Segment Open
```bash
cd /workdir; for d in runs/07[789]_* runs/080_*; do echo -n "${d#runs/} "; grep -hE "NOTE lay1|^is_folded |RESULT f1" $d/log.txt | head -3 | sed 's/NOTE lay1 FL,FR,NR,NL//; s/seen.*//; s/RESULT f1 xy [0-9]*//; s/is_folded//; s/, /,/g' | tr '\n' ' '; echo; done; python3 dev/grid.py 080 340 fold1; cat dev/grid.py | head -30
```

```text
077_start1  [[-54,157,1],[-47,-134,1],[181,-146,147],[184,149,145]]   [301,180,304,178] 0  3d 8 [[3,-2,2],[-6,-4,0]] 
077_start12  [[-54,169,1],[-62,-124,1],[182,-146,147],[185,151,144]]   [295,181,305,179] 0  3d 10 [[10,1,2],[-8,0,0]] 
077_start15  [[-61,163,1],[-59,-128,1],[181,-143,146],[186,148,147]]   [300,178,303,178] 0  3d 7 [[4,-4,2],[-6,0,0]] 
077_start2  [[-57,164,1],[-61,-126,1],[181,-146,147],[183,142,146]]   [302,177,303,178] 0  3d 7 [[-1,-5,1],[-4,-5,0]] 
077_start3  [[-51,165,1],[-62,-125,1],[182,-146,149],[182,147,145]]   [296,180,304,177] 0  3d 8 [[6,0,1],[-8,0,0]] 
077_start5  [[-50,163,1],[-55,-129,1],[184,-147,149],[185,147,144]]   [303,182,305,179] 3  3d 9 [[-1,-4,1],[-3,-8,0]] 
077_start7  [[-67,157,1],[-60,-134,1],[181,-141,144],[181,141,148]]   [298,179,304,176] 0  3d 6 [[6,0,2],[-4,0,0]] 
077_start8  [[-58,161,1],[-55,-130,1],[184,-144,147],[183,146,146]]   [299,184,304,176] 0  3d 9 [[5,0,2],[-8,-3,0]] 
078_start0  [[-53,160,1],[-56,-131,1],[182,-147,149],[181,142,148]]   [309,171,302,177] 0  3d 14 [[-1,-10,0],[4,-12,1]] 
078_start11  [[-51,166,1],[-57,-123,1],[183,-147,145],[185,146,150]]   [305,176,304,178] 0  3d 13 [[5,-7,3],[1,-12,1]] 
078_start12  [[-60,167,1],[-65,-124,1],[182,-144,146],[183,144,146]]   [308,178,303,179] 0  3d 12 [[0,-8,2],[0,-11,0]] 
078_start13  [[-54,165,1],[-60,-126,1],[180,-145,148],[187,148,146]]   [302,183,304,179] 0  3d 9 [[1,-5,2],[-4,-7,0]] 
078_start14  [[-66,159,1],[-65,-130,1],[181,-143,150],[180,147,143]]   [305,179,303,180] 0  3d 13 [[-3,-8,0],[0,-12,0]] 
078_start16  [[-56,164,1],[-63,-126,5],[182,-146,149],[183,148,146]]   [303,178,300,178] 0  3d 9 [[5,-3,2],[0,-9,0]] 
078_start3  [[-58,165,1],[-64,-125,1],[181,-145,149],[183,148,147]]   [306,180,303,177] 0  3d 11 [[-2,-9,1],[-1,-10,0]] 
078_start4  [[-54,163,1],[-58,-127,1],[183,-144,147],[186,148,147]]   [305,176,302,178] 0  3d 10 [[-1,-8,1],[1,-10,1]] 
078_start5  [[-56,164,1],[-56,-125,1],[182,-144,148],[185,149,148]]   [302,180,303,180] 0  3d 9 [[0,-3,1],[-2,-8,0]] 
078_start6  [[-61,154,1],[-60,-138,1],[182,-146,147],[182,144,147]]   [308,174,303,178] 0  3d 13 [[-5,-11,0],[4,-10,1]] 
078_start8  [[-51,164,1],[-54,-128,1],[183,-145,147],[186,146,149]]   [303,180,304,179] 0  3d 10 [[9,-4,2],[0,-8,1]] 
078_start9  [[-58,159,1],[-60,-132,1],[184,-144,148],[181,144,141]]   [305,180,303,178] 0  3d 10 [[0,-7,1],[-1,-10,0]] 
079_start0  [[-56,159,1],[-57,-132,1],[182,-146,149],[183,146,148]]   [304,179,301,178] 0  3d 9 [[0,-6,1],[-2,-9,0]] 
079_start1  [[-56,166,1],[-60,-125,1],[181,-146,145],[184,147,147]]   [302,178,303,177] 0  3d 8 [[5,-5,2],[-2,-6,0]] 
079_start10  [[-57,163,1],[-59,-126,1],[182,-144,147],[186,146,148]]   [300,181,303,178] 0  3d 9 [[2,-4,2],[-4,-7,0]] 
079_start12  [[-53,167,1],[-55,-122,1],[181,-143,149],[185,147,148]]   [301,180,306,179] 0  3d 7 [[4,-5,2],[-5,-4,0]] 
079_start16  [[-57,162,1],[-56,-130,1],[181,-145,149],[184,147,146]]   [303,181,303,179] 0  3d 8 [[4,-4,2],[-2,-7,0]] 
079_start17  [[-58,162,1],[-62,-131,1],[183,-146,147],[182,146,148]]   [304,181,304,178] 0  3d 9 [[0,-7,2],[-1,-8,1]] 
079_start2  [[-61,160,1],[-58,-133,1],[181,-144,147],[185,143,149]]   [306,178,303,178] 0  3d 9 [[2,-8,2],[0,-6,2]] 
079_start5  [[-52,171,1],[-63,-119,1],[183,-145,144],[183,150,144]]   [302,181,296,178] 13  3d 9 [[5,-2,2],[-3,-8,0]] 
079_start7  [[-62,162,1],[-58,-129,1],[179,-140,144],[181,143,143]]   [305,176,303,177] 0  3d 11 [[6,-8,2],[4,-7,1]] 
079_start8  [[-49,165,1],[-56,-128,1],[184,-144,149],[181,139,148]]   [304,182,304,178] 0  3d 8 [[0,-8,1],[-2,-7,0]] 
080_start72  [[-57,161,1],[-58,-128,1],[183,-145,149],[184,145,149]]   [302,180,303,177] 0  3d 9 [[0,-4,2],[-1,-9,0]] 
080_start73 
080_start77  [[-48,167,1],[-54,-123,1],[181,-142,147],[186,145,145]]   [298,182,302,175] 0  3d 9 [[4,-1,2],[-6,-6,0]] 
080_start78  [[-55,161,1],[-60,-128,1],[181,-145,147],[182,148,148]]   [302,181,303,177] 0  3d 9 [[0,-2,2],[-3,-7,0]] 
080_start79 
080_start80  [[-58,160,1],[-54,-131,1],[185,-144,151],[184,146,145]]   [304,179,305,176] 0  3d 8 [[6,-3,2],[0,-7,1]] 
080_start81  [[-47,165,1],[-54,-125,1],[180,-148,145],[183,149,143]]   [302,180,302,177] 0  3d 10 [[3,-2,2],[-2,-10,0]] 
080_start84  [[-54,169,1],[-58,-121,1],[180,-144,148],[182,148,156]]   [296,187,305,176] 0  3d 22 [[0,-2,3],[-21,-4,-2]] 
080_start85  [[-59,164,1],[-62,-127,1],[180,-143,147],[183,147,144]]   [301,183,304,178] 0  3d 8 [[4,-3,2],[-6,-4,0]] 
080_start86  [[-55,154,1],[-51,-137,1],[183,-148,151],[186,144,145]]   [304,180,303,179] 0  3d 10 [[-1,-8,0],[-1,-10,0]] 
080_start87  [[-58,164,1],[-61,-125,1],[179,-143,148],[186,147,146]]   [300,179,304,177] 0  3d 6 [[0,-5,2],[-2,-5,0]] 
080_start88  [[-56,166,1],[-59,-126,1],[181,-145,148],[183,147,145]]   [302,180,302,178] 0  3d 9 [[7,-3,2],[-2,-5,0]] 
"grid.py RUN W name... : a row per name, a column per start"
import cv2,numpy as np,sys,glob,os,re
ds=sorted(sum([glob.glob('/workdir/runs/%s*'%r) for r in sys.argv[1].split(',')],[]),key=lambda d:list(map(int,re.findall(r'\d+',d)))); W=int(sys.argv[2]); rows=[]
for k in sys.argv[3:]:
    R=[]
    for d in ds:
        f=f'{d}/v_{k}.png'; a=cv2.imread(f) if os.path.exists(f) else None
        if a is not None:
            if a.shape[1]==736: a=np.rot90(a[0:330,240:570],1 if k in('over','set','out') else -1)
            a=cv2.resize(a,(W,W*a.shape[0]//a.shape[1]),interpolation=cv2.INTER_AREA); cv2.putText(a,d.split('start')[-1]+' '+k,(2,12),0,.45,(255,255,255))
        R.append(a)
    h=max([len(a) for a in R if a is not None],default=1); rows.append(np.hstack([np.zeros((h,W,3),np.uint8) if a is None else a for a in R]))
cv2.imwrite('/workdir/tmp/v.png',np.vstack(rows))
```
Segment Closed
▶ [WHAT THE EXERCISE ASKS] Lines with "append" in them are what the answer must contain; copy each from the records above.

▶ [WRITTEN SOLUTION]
        R.append(a)
    h=max([len(a) for a in R if a is not None],default=1); rows.append(np.hstack([np.zeros((h,W,3),np.uint8) if a is None else a for a in R]))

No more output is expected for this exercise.